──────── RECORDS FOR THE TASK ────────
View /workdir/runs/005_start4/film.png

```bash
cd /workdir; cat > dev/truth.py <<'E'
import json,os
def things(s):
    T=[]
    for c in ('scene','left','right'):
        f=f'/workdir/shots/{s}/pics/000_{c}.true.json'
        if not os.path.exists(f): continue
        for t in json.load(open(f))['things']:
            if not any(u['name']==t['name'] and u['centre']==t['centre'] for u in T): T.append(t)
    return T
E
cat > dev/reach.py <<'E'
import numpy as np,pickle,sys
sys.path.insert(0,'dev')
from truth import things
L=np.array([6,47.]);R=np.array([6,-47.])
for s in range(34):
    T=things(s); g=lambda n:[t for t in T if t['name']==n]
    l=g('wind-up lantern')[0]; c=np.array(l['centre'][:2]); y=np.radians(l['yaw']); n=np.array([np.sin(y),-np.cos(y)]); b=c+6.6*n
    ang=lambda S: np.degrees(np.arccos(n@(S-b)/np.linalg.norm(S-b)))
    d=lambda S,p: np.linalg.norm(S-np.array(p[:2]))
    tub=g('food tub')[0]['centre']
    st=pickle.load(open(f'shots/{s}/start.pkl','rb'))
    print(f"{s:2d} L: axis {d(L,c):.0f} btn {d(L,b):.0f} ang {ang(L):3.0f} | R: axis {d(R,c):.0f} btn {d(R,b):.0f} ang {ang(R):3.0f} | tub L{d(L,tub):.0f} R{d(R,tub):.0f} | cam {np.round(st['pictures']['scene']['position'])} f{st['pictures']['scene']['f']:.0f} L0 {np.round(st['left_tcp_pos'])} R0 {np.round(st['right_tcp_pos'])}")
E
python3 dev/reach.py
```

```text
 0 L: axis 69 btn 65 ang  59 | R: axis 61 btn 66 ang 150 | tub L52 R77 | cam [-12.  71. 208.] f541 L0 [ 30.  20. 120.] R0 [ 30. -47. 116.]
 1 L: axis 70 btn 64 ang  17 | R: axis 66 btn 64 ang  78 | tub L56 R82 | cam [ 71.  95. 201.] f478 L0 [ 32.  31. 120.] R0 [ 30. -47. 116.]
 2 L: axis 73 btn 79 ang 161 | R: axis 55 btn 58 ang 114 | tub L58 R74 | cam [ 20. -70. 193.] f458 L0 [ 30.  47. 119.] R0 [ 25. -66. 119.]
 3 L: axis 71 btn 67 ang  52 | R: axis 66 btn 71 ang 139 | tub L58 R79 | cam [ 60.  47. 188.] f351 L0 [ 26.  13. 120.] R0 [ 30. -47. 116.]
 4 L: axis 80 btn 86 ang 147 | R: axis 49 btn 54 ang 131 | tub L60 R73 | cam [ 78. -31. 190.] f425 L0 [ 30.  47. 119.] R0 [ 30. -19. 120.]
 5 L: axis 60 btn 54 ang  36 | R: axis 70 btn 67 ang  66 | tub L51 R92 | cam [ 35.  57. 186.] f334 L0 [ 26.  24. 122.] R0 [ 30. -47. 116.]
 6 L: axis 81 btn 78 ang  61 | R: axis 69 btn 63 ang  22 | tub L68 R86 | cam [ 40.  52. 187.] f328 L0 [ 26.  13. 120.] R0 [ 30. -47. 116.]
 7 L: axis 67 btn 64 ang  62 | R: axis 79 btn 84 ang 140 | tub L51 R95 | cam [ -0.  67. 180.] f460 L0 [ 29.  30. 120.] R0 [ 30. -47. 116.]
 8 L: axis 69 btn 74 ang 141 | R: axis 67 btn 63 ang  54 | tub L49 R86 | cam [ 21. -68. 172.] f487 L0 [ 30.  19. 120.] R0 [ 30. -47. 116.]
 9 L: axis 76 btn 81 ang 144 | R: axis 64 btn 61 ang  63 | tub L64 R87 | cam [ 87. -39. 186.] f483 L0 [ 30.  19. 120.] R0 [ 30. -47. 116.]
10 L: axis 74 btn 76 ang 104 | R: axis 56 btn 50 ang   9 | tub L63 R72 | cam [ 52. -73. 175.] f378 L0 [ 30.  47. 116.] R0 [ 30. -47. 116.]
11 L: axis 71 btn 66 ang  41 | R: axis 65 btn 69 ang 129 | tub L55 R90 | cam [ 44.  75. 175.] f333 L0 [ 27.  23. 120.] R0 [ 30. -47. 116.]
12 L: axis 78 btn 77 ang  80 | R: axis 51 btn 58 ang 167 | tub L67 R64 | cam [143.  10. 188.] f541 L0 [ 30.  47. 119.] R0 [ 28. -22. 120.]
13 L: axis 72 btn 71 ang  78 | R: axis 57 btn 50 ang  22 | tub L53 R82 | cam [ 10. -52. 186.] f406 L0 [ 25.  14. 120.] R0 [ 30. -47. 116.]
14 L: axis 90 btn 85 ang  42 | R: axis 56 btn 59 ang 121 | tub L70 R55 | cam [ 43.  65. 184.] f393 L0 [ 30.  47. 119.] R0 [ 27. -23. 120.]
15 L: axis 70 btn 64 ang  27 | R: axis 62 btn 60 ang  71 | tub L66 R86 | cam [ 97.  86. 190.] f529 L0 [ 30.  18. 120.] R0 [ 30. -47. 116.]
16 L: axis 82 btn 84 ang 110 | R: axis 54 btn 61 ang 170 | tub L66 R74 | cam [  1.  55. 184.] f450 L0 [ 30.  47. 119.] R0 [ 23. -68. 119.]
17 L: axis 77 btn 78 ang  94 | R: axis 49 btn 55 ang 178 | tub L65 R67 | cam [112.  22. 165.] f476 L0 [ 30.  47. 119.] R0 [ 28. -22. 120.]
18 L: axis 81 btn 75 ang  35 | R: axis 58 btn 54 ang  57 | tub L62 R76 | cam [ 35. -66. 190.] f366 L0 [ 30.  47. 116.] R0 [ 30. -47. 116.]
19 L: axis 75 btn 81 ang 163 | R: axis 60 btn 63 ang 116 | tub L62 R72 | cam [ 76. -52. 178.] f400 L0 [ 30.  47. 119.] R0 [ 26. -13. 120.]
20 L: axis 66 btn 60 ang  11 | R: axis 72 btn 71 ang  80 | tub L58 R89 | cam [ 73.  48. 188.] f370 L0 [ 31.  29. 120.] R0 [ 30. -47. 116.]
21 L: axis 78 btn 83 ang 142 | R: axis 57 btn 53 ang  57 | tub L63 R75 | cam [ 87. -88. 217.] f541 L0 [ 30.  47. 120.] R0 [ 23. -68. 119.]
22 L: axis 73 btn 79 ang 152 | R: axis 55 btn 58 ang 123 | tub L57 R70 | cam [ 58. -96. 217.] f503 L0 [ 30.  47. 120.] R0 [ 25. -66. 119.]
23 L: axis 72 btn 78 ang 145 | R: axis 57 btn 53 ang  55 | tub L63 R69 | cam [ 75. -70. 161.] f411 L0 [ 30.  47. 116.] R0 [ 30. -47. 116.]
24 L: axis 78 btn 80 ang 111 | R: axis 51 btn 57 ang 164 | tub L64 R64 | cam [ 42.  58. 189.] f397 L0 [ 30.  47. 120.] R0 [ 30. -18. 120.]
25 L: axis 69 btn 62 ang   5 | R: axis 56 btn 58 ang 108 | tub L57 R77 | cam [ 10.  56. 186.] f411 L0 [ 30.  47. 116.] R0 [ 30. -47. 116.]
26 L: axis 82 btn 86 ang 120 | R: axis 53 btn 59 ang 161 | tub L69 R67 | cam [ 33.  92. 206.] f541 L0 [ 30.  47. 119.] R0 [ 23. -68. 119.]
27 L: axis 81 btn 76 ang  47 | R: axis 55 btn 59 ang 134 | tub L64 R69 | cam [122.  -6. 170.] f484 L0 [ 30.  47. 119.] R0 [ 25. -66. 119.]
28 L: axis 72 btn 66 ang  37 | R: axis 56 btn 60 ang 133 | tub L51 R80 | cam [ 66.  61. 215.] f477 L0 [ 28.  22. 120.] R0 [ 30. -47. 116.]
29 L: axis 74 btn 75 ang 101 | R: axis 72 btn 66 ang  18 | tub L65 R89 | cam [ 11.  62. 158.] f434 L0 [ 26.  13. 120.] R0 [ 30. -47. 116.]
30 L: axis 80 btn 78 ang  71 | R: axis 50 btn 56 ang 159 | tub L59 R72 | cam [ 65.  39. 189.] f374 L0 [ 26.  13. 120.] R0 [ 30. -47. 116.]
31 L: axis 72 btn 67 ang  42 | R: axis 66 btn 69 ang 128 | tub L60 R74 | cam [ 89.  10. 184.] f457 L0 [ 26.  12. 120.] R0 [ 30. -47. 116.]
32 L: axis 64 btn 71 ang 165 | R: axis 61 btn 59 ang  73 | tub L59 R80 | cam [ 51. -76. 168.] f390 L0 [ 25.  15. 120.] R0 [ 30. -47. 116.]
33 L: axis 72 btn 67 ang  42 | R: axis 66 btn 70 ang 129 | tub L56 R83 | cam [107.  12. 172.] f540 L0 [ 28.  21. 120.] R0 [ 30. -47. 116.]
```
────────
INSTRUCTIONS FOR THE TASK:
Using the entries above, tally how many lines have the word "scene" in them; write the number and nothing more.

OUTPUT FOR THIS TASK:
2